В лице патриарха Кирилла я очень надеялся увидеть «философа на троне». Но он предпочел говорить в интонации «пророка». «Бог нам открыл». Вопрос о том, что актуализация древнего Божьего откровения есть дело личного выбора, опыта, культуры и даже политико-классовой ангажированности проповедника, опускается…
Полуграмотный харизматический пастор может этого вопроса даже не замечать. «Библия учит» - и всё тут.
Но патриарх Кирилл человек несомненно богословски искушенный, и он прекрасно знаком с проблемами герменевтики. Значит - выбор им именно такого «пророческого» стиля это сознательный выбор в пользу позиции «авторитета» и давления на слушателя.
Мне как философу это уже неблизко (в том числе по этическим соображениям).
Но если бы патриаршее «учительство» ограничивалось богословием и духовным пастырством…
Нет, кроме этого патриарх нередко касается исторических сюжетов, при этом о сложнейших и дискуссионных эпизодах он говорит как о чем-то само собой разумеющемся. «Так надо!».
А я как философски воспитанный человек не могу отключить свой разум. Ради веры в непостижимую Божественную Троицу я могу по-кантовски «ограничить место разума дабы оставить место вере». Богу подобает быть Непостижимым и Сверх-логичным.

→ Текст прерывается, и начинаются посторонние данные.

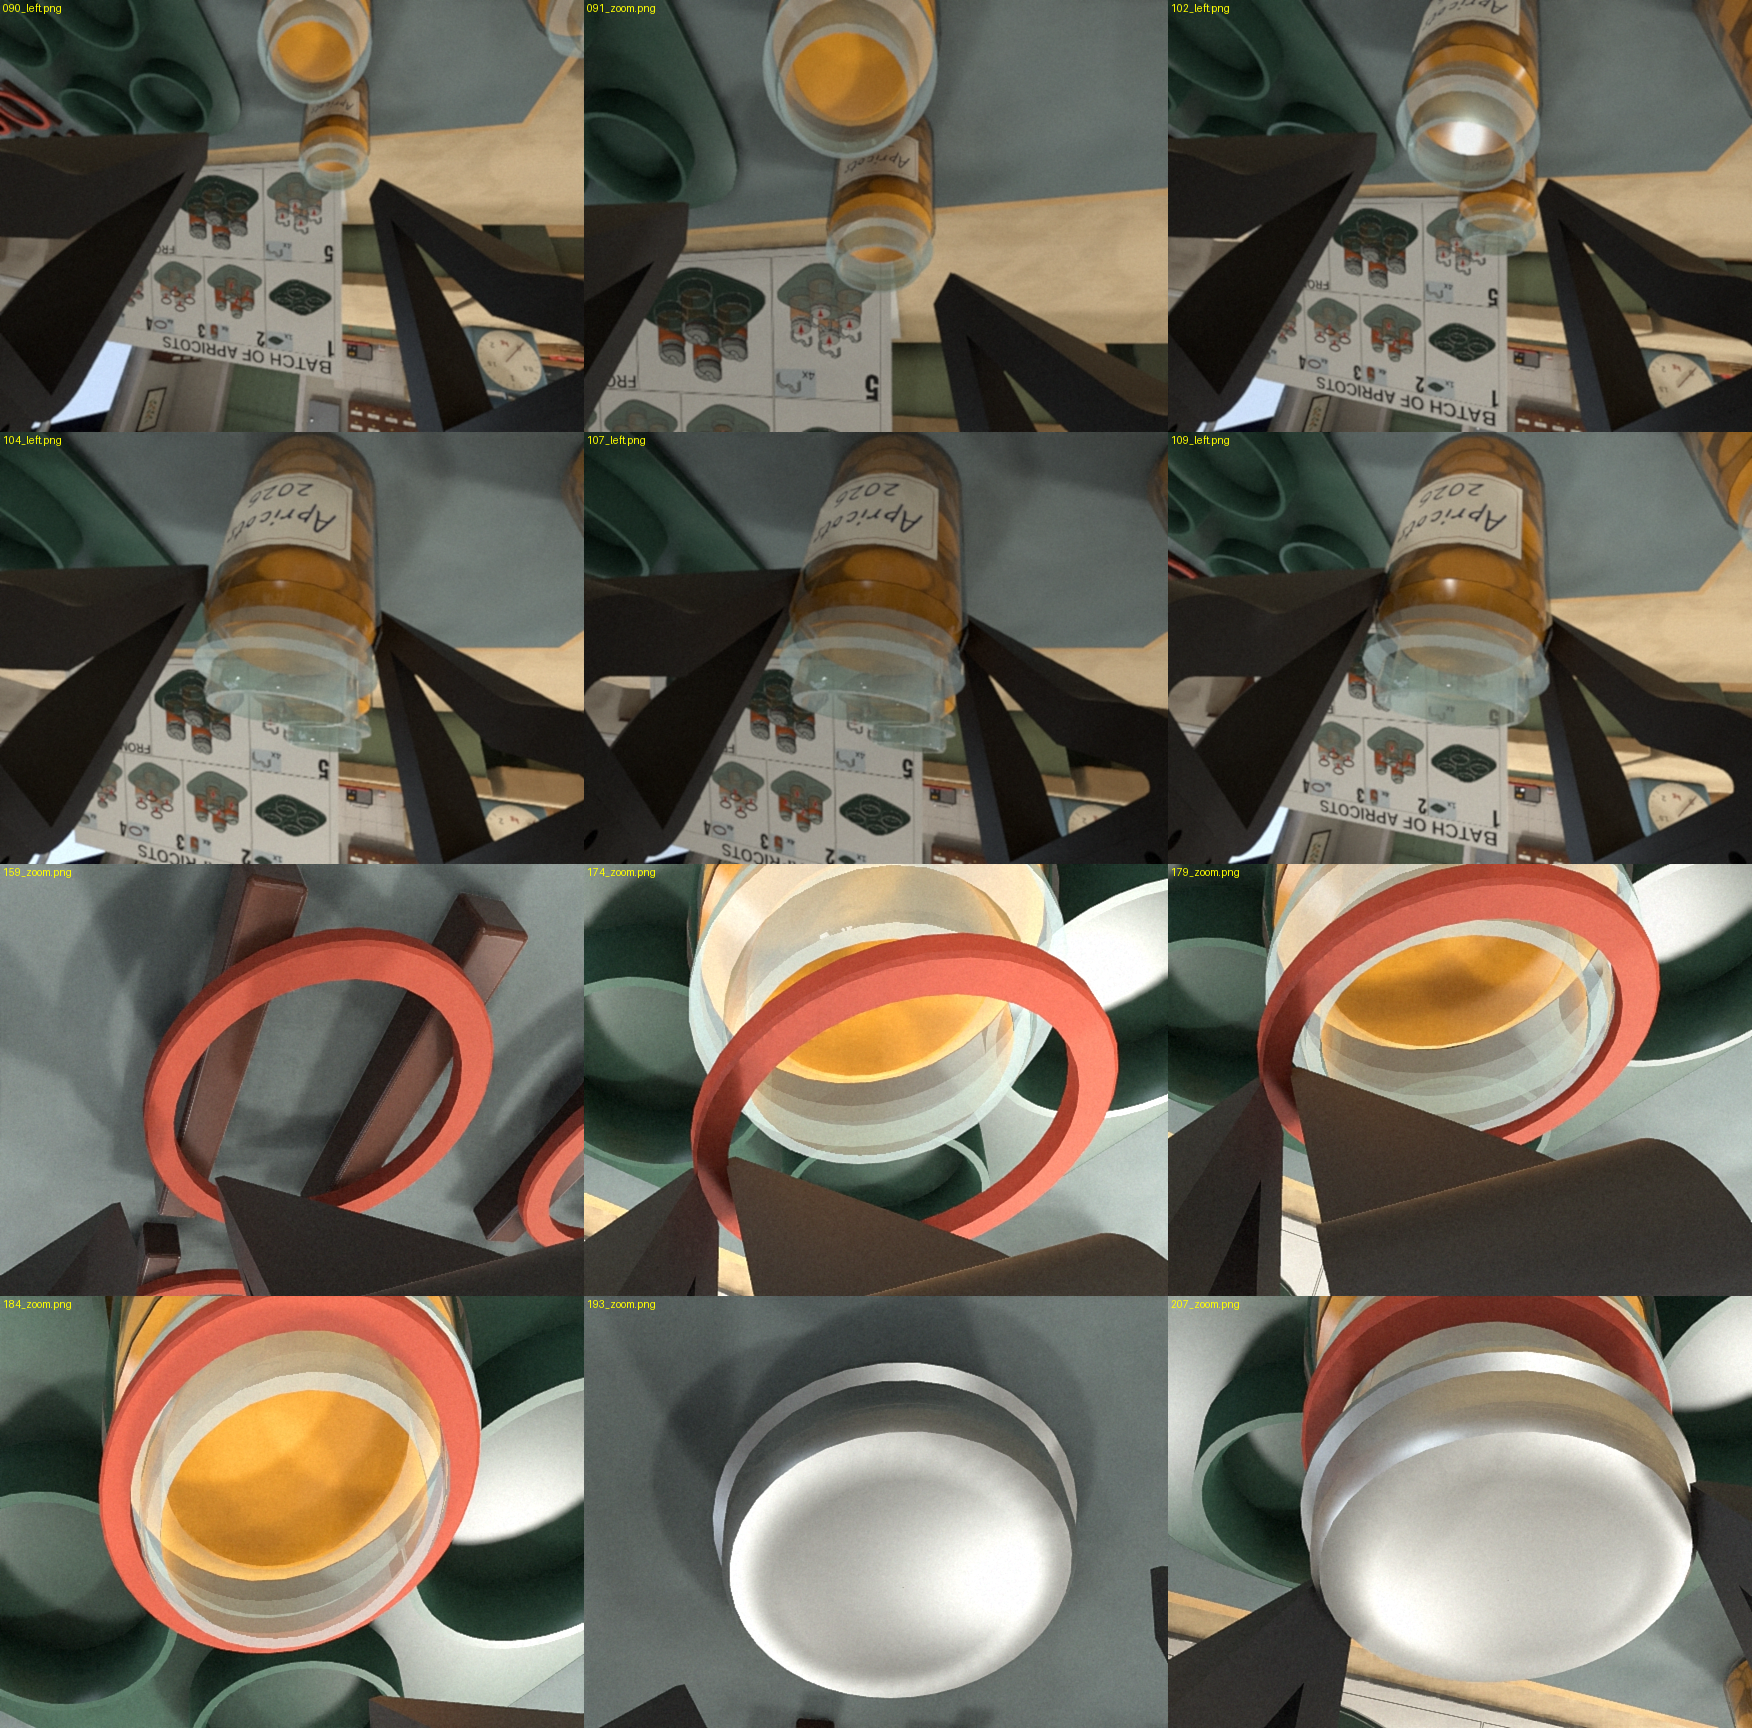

Но ради исторических оценок и мифов (все чаще совпадающих с советскими учебниками по истории) жертвовать разумом, образованием и знанием - нет, в отключку уходить не стану.
Может быть, референты Святейшего это (не мое существование, а общие культурные перемены) учтут и будут более внимательны в поиске аргументов и проверке источников.
Патриарха не переубедить. Знаю. Но, может более молодые люди, пока еще далекие от высоких постов, поймут, какое, милые, у нас тысячелетье на дворе…

Так что моя дискуссия не против Церкви, а ради нее. Ради ее будущего.